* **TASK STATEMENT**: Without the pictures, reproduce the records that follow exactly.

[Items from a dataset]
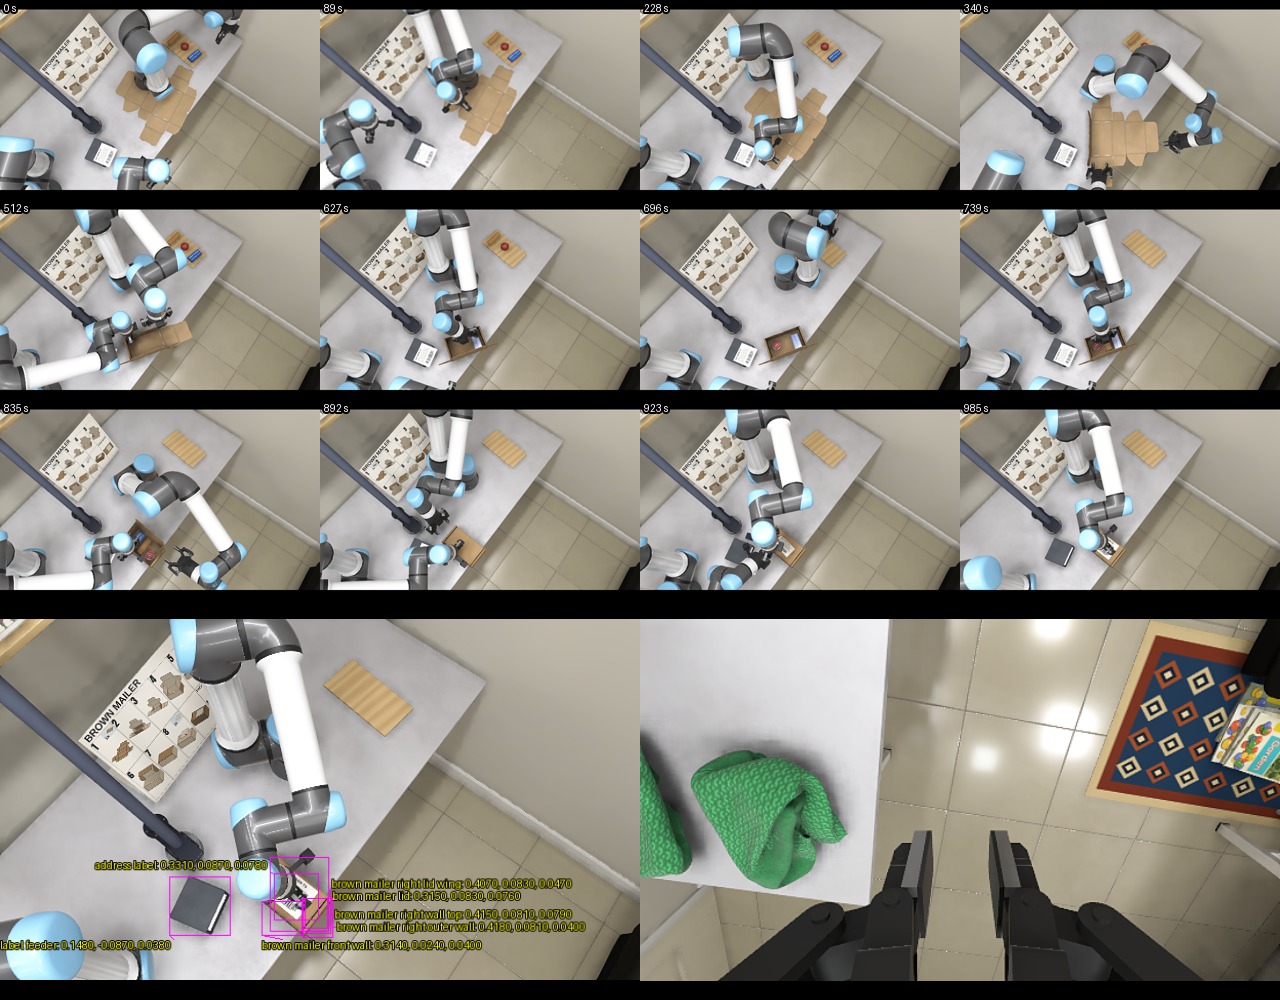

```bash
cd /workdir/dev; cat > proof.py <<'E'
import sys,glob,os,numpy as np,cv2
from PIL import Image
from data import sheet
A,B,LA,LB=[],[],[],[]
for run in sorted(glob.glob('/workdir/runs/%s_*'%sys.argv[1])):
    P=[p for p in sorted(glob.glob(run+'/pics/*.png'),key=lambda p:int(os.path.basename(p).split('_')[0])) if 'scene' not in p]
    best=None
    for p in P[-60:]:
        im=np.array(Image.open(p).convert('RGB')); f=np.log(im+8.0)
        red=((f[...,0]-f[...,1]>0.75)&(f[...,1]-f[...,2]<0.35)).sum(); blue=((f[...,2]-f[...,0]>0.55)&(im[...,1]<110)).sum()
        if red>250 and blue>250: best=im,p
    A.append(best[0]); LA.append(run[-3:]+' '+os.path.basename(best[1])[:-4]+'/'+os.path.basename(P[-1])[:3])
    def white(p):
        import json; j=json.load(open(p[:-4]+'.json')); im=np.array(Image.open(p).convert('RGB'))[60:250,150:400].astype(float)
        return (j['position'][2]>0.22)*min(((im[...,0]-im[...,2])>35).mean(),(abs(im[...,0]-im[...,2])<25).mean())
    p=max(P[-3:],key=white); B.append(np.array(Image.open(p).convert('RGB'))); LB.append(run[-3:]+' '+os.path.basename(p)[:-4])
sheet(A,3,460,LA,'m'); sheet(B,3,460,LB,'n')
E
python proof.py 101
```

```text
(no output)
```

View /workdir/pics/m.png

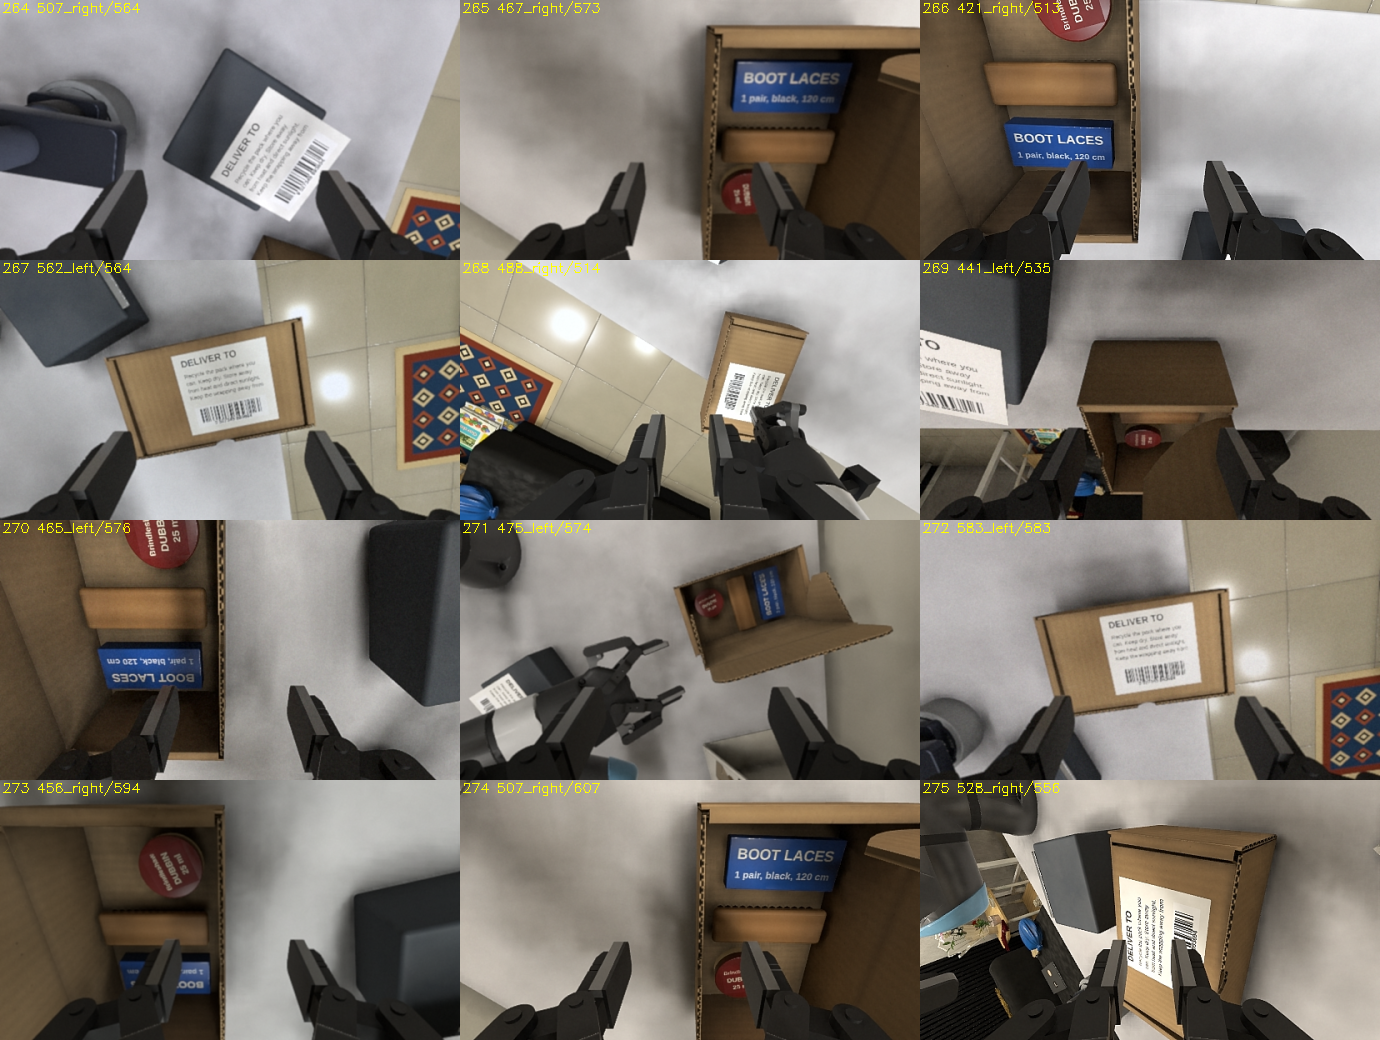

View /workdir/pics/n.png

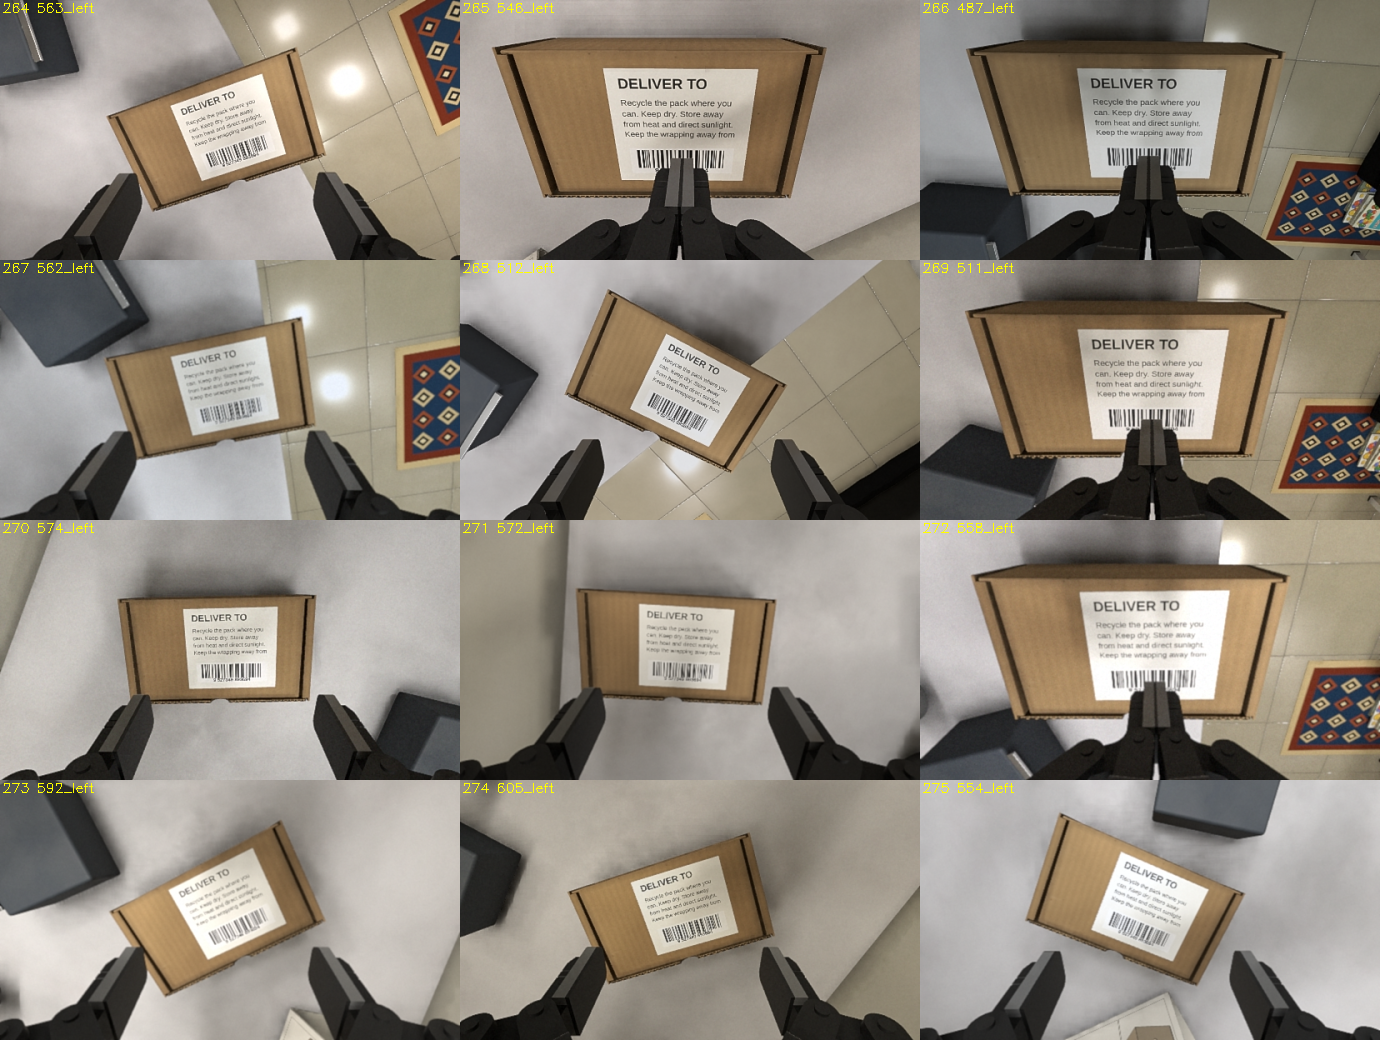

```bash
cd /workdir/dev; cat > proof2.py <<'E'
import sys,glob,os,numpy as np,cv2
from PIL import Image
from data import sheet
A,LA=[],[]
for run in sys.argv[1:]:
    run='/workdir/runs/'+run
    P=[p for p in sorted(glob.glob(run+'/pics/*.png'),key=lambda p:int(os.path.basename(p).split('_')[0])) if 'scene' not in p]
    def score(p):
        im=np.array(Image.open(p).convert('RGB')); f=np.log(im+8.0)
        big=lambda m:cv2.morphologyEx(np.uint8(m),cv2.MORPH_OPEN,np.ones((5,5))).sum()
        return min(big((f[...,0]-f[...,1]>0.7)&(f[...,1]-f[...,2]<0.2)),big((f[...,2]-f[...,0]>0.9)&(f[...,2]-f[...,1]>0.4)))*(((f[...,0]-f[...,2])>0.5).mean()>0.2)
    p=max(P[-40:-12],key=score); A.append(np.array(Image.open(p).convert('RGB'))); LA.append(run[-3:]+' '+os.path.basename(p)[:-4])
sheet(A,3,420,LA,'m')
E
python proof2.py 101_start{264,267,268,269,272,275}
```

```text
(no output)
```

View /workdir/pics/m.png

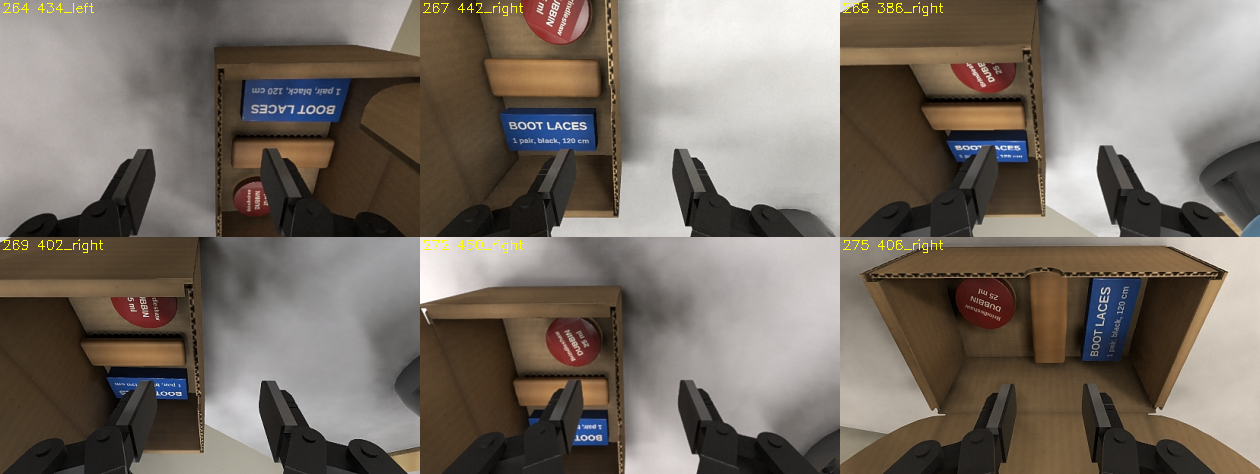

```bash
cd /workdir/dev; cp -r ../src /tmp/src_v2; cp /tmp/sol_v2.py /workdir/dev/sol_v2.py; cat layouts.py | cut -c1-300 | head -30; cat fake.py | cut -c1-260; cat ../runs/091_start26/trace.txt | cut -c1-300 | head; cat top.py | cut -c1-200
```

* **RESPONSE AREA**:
```bash
cd /workdir/dev; cat > proof.py <<'E'
import sys,glob,os,numpy as np,cv2
from PIL import Image
from data import sheet
A,B,LA,LB=[],[],[],[]
for run in sorted(glob.glob('/workdir/runs/%s_*'%sys.argv[1])):
    P=[p for p in sorted(glob.glob(run+'/pics/*.png'),key=lambda p:int(os.path.basename(p).split('_')[0])) if 'scene' not in p]
    best=None
    for p in P[-60:]:
        im=np.array(Image.open(p).convert('RGB')); f=np.log(im+8.0)
        red=((f[...,0]-f[...,1]>0.75)&(f[...,1]-f[...,2]<0.35)).sum(); blue=((f[...,2]-f[...,0]>0.55)&(im[...,1]<110)).sum()
        if red>250 and blue>250: best=im,p
    A.append(best[0]); LA.append(run[-3:]+' '+os.path.basename(best[1])[:-4]+'/'+os.path.basename(P[-1])[:3])
    def white(p):
        import json; j=json.load(open(p[:-4]+'.json')); im=np.array(Image.open(p).convert('RGB'))[60:250,150:400].astype(float)
        return (j['position'][2]>0.22)*min(((im[...,0]-im[...,2])>35).mean(),(abs(im[...,0]-im[...,2])<25).mean())
    p=max(P[-3:],key=white); B.append(np.array(Image.open(p).convert('RGB'))); LB.append(run[-3:]+' '+os.path.basename(p)[:-4])
sheet(A,3,460,LA,'m'); sheet(B,3,460,LB,'n')
E
python proof.py 101
```

```text
(no output)
```

View /workdir/pics/m.png


View /workdir/pics/n.png


```bash
cd /workdir/dev; cat > proof2.py <<'E'
import sys,glob,os,numpy as np,cv2
from PIL import Image
from data import sheet
A,LA=[],[]
for run in sys.argv[1:]:
    run='/workdir/runs/'+run
    P=[p for p in sorted(glob.glob(run+'/pics/*.png'),key=lambda p:int(os.path.basename(p).split('_')[0])) if 'scene' not in p]
    def score(p):
        im=np.array(Image.open(p).convert('RGB')); f=np.log(im+8.0)
        big=lambda m:cv2.morphologyEx(np.uint8(m),cv2.MORPH_OPEN,np.ones((5,5))).sum()
        return min(big((f[...,0]-f[...,1]>0.7)&(f[...,1]-f[...,2]<0.2)),big((f[...,2]-f[...,0]>0.9)&(f[...,2]-f[...,1]>0.4)))*(((f[...,0]-f[...,2])>0.5).mean()>0.2)
    p=max(P[-40:-12],key=score); A.append(np.array(Image.open(p).convert('RGB'))); LA.append(run[-3:]+' '+os.path.basename(p)[:-4])
sheet(A,3,420,LA,'m')
E
python proof2.py 101_start{264,267,268,269,272,275}
```

```text
(no output)
```

View /workdir/pics/m.png


```bash
cd /workdir/dev; cp -r ../src /tmp/src_v2; cp /tmp/sol_v2.py /workdir/dev/sol_v2.py; cat layouts.py | cut -c1-300 | head -30; cat fake.py | cut -c1-260; cat ../runs/091_start26/trace.txt | cut -c1-300 | head; cat top.py | cut -c1-200
```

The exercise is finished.